We arrive at this time of year having just recently honored our graduating seniors and retirees, and also putting the final touches on our incoming class of students and new hires to replace our handful of departing faculty and staff. This annual cycle connects two very interrelated pieces at University School of Milwaukee–the students with whom we are entrusted to educate and prepare for the future, and the adults who work tirelessly to ensure that we meet those expectations. As I reflect on this, my thinking seems to always come back to two related questions–“Is the education we are providing our students relevant for this time and this world?” and “Are we educating our students to be versatile in a world that is becoming increasingly challenging and complex?”
We are fortunate to have resources as a School– endowed through professional development funding and the generous support of our donor community– that provide opportunities for research, information- gathering, and skills development for our teachers and administrators. Through these opportunities, there has been a growing awareness that USM needs to be more than an academic institution that excels in teaching students the traditional subjects of math, science, history, English, and language. Rather, we need to augment these foundational disciplines with modern learning in the areas of innovation and entrepreneurship.
While these learning opportunities are not new to the School, there is no question that our formal commitment to them as part of the USM educational experience will require new pedagogies for our faculty to grapple with, and new spaces for these opportunities to take place. I was fortunate to be able to travel to St. Louis last summer and experience new innovation spaces at both Mary Institute and St. Louis Country Day School (MICDS) and John Burroughs School, and also explore the new spaces at Francis Parker School in San Diego, all independent schools with which we benchmark. The doors that have been opened for students and alumni at those schools as a result of the schools’ commitments to innovation and entrepreneurship were nothing short of amazing.

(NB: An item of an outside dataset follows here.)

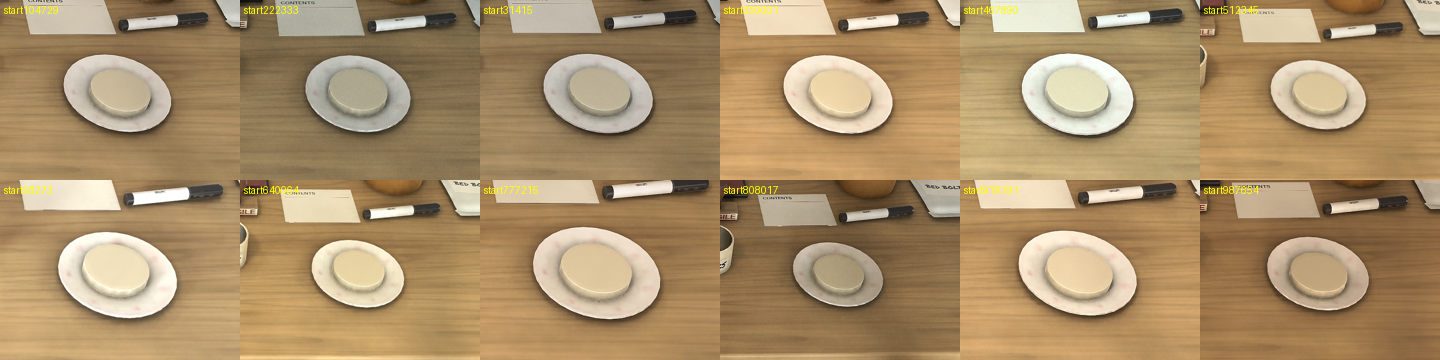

There will be many opportunities and challenges as we make thoughtful choices about how we will inculcate this curriculum into our already full schedule of traditional teaching and learning. We will be reconsidering not only what we teach, but also how we teach. We will undoubtedly move toward more of an interdisciplinary curriculum as we continue to recognize the necessity for students to learn across boundaries. This will be done with intention as we blend not only the traditional areas of study but also those in the innovation and entrepreneurship arenas, all while enhancing our emphasis on skills-based education, character development, and meta-learning–the awareness of one’s own learning and cognitive abilities.
So, now we are faced with the challenge of making it all work together. I am convinced that our faculty will make this happen. They have shown a propensity for the ability to interact, challenge, and influence each other and our programming through discourse, learning, and flexibility. They have proven their ability to change and embrace new ideas, programs, and techniques–thoughtfully–with balance and caution. Independent schools are ideal environments for this type of challenge. We possess an inherent plasticity that allows us to make the changes and evolve appropriately and quickly, as necessary. USM will undoubtedly continue in its role a leader amongst all schools in the area of innovation as we address this important inflection point in the history of education. It is truly an exciting time to be an educator, and USM is a forward-thinking school that inspires us to be our very best, as we inspire our students to do the same.